April 2, 1927
Los Angeles
On this Spring day in 1927, investigating officers were pavement-pounding in the Italian neighborhoods, attempting to scare up information about the April Fool’s Day discovery of one murdered Antonio (Tony) Ferraro. But there was no talking to be had, and the crime scene revealed nothing in the way of tell-tale fingerprints or any such evidence, and so Tony Ferraro remains another unsolved Los Angeles gangland slaying.
Tony Ferraro was 34, married, and an erstwhile bootlegger. He had given up the bootlegging game back in January when officers knocked out his elaborate still at 532 South Soto St. Thereafter he had gone into the olive oil business–the evening of March 31 he set out from his home at 2724 Cincinnati St. with six one-gallon cans of the unctuous stuff (only to return for his funeral a week later). On the morning of April 1 a passerby’s attention was attracted by the stream of blood pouring forth from the back seat of Ferraro’s Studebaker, parked at 659 Kohler St.
Robbery was not the motive, as Ferraro’s diamond ring, watch, money clip and olive oil were unmolested. Persons unknown entered Ferraro’s car, where he was beaten with a tire iron (his bruised hands indicating he put up a strong fight) and then shot in the head once with a .38 and twice with a .32. The body was then pulled from the front seat and lain across the olive oil in the back.
Ferraro was a Matranga relative and Los Angeles bootlegger who had had some problems with his business partners. In September of 1925, someone dynamited a vacant two-story building Ferraro owned at 2729 North Main; eight months later the home of his cousin, Victor Pepitone, 317 West 77th St., was dynamited; five months thereafter the home of Jim Mussacci, Ferraro’s business partner, 675 Lamar St., was destroyed in a dynamite explosion. The news from April 2 hints that Ferraro may have recently talked to authorities and implicated two former liquor trade associates, resulting in their arrest, but that clue went nowhere. Attempts to quiz the widow Constance resulted in her continued protestations that Tony had no enemies anywhere.

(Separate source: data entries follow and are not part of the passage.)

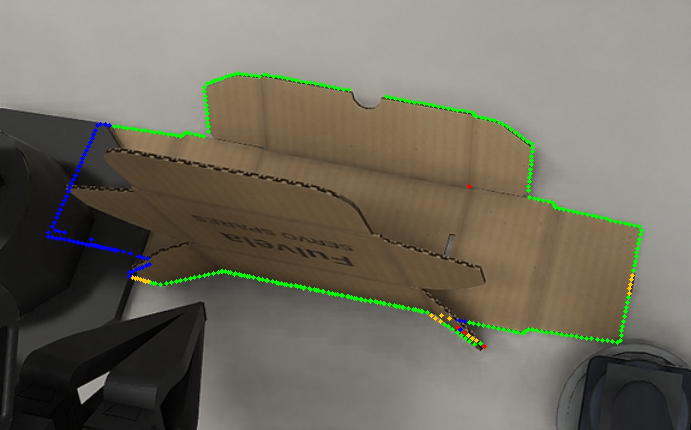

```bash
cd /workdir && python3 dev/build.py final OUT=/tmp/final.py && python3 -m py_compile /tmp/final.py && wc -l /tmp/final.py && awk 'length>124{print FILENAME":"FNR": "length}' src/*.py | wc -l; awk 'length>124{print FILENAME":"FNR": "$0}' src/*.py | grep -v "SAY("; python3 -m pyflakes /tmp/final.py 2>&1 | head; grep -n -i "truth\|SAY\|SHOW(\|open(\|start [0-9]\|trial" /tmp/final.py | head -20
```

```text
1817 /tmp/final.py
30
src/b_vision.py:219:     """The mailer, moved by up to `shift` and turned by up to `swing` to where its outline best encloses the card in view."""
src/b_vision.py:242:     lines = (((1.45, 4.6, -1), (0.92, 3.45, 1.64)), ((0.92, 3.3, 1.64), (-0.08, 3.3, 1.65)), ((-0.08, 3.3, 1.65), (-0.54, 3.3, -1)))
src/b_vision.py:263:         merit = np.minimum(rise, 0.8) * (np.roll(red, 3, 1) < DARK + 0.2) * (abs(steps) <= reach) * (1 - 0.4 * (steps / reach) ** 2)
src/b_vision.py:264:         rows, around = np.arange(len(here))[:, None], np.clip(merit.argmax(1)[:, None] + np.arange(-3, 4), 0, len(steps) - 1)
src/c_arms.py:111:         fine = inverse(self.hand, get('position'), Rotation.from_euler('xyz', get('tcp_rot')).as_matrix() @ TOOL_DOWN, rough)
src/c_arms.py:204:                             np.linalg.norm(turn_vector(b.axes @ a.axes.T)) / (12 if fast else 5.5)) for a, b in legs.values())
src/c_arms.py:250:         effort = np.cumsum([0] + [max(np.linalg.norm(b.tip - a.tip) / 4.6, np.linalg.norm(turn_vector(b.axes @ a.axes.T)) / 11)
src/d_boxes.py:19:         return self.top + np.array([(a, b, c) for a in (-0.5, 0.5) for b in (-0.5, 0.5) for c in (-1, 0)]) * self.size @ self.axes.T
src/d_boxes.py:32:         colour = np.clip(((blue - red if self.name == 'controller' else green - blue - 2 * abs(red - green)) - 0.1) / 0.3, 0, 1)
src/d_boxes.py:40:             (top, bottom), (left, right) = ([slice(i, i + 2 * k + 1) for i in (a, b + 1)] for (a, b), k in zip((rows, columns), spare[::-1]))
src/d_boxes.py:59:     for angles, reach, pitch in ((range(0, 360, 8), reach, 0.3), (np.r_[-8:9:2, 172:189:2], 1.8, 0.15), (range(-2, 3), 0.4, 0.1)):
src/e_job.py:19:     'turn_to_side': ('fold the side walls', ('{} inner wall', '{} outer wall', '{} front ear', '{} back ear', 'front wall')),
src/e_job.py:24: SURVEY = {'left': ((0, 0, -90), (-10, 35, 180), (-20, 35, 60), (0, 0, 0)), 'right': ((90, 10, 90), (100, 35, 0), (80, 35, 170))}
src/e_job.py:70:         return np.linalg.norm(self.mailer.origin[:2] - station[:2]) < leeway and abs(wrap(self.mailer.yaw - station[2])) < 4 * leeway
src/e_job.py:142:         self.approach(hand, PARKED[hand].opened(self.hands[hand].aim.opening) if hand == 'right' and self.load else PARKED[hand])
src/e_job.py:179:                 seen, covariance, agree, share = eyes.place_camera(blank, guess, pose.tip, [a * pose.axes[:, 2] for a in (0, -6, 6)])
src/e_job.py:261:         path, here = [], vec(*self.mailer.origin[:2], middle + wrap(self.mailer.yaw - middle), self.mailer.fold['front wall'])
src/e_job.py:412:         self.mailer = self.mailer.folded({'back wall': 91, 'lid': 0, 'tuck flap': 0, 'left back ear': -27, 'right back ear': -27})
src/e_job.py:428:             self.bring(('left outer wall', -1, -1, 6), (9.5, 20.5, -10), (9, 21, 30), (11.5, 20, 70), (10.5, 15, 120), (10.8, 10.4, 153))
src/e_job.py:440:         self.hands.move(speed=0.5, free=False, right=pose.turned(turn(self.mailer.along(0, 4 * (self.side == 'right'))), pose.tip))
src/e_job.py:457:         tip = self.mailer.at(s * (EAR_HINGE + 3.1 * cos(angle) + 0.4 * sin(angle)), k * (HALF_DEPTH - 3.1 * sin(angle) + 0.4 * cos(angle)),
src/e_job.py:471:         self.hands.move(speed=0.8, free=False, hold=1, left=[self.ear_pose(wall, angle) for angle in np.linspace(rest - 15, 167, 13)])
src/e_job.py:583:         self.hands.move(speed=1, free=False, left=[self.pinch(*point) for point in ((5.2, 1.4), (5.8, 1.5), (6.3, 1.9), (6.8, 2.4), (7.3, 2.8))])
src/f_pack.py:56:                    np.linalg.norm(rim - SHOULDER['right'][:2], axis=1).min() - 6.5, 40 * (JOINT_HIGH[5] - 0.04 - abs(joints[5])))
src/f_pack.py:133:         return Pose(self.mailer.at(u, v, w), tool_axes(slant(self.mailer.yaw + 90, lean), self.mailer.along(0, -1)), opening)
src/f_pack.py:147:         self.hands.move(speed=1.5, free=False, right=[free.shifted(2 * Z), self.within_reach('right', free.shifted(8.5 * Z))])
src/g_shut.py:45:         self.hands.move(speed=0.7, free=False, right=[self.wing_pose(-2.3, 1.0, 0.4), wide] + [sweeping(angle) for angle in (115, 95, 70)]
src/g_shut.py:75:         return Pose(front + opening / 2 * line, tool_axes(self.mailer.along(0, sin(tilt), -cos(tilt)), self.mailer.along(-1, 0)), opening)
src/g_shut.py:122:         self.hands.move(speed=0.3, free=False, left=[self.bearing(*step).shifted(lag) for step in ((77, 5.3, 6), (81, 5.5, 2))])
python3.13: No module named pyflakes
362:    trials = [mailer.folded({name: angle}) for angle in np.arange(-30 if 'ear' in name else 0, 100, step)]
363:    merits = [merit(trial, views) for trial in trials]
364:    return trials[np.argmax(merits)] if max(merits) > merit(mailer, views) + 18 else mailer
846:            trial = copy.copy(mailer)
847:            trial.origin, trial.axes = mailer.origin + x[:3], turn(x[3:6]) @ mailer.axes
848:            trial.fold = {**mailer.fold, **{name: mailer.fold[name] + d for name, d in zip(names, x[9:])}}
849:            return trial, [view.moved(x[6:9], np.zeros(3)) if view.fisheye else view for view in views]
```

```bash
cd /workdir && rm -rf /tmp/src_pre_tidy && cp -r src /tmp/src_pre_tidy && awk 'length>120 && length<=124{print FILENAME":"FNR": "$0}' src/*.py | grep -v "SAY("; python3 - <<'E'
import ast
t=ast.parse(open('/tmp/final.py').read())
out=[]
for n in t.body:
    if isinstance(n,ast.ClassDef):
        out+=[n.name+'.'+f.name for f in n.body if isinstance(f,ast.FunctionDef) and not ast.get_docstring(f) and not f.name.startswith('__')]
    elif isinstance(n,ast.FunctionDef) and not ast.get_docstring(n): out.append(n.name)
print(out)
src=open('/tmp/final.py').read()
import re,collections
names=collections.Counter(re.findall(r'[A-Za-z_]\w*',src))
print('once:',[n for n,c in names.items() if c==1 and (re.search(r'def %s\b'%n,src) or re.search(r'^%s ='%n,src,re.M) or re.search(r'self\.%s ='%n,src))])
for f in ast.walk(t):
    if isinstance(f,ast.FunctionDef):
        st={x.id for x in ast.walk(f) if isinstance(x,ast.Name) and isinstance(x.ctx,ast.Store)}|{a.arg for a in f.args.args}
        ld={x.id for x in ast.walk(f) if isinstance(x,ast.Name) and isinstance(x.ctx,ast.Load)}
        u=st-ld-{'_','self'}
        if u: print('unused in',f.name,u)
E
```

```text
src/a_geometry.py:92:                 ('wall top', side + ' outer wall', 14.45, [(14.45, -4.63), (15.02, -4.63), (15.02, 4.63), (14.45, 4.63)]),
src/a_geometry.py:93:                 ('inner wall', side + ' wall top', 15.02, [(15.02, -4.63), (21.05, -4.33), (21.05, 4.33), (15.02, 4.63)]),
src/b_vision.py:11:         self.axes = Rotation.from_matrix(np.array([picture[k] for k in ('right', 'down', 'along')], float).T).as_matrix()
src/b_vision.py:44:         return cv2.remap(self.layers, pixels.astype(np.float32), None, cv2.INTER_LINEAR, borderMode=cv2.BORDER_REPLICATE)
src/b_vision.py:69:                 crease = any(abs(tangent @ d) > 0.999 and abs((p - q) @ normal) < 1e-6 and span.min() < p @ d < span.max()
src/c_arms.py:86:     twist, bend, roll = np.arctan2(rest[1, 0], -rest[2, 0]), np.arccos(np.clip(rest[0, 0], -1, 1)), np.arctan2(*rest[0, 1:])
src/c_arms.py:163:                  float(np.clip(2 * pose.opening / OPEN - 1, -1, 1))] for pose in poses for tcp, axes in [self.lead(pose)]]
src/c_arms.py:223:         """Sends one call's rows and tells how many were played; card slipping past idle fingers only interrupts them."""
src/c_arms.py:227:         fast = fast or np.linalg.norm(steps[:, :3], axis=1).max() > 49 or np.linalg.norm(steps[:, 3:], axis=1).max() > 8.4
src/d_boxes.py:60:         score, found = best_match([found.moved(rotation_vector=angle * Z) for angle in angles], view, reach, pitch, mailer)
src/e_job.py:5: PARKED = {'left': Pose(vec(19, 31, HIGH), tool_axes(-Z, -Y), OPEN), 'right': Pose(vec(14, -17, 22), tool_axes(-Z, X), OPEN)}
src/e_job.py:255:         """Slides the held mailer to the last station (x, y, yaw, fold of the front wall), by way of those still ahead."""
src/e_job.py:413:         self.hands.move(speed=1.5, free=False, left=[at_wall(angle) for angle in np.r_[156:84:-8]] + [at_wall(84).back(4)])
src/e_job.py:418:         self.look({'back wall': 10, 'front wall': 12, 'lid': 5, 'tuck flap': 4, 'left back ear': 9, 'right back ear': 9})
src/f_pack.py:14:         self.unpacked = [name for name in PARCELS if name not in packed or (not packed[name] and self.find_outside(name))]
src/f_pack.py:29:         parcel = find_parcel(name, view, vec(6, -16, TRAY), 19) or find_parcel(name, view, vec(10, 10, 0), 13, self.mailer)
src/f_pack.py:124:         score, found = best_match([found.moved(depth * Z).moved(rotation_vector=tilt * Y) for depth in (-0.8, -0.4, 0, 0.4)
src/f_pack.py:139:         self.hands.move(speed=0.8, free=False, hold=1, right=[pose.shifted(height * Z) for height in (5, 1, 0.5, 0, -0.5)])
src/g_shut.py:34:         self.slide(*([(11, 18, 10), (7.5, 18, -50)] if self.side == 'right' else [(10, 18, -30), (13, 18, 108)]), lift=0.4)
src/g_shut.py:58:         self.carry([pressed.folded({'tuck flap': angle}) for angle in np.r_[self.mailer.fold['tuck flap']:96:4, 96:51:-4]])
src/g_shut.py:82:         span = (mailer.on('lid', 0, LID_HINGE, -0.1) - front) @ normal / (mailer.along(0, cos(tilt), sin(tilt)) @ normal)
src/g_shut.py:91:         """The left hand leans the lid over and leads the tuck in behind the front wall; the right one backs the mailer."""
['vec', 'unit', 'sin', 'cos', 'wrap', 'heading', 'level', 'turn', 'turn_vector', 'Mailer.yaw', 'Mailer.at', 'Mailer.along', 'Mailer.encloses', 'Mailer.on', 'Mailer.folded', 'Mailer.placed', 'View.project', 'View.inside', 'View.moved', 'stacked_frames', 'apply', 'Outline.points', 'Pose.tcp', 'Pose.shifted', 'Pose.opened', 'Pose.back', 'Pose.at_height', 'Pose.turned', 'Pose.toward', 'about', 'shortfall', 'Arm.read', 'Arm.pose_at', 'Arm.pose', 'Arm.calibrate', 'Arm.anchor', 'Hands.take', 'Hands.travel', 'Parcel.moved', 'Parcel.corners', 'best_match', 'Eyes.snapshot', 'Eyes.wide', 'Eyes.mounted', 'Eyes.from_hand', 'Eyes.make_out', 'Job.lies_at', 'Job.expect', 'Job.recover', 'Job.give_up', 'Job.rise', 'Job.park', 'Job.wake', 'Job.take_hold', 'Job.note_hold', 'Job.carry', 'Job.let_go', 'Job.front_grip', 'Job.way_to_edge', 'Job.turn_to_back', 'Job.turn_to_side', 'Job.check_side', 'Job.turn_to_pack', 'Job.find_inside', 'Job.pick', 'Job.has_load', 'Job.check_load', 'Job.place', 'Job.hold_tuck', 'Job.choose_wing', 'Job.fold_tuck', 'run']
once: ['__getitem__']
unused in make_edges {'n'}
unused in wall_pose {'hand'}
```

On April 5 the Times reported a rumor that Ferraro’s car had been seen the night of the 31st in Chinatown between when he set off from home at 6 p.m. and when the car was first spotted at 10 p.m. at Sixth and Kohler, but placing the killing in Chinatown didn’t make solving the murder any more possible or probable. That day Ferraro was released from the Coroner’s to his home once more; the cinematic mind must imagine properly florid gangland sendoff, with bouquets from those Wright Act violators Tony double-crossed.
And up in heaven, the special cloud reserved for unsolved LA homicide victims—Harry Katz there waiting with a martini—added one more.